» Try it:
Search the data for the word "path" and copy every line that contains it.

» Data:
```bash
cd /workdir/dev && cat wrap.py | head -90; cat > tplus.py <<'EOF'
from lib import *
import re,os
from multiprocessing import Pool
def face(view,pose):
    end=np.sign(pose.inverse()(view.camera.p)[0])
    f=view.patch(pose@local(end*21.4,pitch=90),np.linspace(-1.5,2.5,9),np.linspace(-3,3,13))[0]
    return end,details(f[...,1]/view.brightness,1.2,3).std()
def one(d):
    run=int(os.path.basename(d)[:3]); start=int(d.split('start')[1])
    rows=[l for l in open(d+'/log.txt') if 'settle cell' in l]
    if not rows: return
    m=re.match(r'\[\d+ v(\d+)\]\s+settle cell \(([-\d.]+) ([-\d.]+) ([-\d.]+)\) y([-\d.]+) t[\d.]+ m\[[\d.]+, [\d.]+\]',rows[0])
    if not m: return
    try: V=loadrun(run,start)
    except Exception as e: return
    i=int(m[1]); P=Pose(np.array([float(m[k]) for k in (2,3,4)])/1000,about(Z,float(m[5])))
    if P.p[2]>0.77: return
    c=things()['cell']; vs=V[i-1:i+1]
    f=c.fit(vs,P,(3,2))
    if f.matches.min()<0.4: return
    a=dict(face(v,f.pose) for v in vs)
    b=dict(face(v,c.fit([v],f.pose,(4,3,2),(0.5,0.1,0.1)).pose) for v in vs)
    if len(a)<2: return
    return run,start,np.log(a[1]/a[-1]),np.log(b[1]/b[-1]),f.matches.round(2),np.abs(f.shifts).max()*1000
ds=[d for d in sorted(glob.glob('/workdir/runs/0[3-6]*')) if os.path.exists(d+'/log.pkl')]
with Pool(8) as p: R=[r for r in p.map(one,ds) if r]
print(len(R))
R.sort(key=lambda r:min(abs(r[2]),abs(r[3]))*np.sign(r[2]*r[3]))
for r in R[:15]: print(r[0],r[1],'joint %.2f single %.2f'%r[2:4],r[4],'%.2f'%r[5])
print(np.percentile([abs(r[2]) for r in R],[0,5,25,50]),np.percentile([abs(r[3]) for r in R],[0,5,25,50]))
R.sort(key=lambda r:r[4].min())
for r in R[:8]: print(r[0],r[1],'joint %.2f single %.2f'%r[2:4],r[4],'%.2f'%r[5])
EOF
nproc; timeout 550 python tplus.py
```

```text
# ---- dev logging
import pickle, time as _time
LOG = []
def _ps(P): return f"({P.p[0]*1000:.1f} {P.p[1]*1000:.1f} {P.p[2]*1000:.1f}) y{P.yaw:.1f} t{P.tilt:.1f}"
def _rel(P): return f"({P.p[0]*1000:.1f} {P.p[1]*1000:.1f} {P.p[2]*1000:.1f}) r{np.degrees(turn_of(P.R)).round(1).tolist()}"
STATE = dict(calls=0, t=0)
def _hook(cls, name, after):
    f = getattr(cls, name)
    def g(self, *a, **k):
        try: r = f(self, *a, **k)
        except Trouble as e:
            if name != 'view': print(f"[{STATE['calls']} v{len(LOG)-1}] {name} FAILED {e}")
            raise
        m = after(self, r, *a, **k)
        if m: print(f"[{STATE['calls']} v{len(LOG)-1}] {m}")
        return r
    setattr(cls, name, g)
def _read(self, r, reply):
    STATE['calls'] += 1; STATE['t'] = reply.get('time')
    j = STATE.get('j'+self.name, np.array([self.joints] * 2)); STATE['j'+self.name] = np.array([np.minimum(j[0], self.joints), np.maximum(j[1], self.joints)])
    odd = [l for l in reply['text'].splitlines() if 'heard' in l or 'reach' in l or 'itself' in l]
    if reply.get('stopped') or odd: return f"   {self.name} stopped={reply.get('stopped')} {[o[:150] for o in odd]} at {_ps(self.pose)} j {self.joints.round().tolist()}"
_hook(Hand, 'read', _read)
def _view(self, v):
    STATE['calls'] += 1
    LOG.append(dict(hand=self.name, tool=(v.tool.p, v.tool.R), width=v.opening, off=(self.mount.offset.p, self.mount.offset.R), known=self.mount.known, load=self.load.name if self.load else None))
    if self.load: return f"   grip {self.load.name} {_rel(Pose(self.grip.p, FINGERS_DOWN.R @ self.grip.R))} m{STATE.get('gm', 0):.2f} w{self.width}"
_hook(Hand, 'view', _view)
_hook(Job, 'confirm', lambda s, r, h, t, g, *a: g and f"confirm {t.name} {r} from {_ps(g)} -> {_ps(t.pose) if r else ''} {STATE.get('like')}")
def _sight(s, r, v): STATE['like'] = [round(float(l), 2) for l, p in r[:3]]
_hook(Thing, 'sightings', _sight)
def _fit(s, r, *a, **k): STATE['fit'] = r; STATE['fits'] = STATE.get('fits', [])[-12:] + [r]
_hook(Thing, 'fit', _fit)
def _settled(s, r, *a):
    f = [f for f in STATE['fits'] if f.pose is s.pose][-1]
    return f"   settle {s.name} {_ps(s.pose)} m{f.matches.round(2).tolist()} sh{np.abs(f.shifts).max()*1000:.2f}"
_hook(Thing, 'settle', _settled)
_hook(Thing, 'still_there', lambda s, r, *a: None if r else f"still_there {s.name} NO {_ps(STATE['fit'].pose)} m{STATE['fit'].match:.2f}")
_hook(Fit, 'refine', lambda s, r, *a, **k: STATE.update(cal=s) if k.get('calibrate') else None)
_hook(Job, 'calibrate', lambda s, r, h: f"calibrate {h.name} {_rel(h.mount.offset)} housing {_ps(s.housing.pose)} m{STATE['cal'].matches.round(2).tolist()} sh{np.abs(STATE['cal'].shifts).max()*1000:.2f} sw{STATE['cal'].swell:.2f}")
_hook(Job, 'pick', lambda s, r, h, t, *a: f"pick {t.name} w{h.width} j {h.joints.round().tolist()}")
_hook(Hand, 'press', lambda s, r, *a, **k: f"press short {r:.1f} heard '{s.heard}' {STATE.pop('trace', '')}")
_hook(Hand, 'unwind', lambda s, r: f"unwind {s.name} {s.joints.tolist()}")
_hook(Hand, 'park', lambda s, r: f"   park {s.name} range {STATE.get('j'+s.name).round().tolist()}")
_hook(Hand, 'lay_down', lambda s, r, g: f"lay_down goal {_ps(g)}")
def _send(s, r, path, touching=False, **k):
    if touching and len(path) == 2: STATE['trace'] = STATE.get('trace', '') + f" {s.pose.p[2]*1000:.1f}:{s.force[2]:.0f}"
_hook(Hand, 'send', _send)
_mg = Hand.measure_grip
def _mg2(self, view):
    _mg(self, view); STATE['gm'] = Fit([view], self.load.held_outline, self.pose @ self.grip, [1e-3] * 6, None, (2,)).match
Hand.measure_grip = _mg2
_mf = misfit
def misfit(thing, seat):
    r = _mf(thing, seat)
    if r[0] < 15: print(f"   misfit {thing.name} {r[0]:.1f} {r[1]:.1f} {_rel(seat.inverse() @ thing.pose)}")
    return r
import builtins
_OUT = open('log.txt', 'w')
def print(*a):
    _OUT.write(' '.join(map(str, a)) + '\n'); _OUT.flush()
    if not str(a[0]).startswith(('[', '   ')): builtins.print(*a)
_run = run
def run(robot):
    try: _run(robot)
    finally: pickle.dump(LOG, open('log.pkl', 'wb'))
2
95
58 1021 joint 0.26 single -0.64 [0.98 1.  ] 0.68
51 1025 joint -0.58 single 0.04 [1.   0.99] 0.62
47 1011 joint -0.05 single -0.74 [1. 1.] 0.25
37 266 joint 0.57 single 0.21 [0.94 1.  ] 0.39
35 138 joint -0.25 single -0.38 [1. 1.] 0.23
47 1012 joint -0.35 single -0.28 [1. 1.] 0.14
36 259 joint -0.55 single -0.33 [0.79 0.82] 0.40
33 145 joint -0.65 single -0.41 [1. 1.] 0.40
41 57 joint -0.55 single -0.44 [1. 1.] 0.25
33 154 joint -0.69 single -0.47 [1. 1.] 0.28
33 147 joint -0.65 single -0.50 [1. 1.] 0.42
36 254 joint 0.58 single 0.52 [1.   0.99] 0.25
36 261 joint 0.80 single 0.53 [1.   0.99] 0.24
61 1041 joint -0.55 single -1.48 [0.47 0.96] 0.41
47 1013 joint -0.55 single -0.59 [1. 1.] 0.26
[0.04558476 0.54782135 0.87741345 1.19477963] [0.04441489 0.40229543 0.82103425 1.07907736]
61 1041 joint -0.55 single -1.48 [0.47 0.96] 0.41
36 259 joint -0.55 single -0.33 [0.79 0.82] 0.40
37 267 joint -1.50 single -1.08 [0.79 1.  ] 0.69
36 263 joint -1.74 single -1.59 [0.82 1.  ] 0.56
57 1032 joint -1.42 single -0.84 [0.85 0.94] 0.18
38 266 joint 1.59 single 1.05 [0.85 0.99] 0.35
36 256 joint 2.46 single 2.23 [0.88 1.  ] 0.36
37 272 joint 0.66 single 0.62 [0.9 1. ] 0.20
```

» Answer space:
    run=int(os.path.basename(d)[:3]); start=int(d.split('start')[1])
ds=[d for d in sorted(glob.glob('/workdir/runs/0[3-6]*')) if os.path.exists(d+'/log.pkl')]
def _send(s, r, path, touching=False, **k):
    if touching and len(path) == 2: STATE['trace'] = STATE.get('trace', '') + f" {s.pose.p[2]*1000:.1f}:{s.force[2]:.0f}"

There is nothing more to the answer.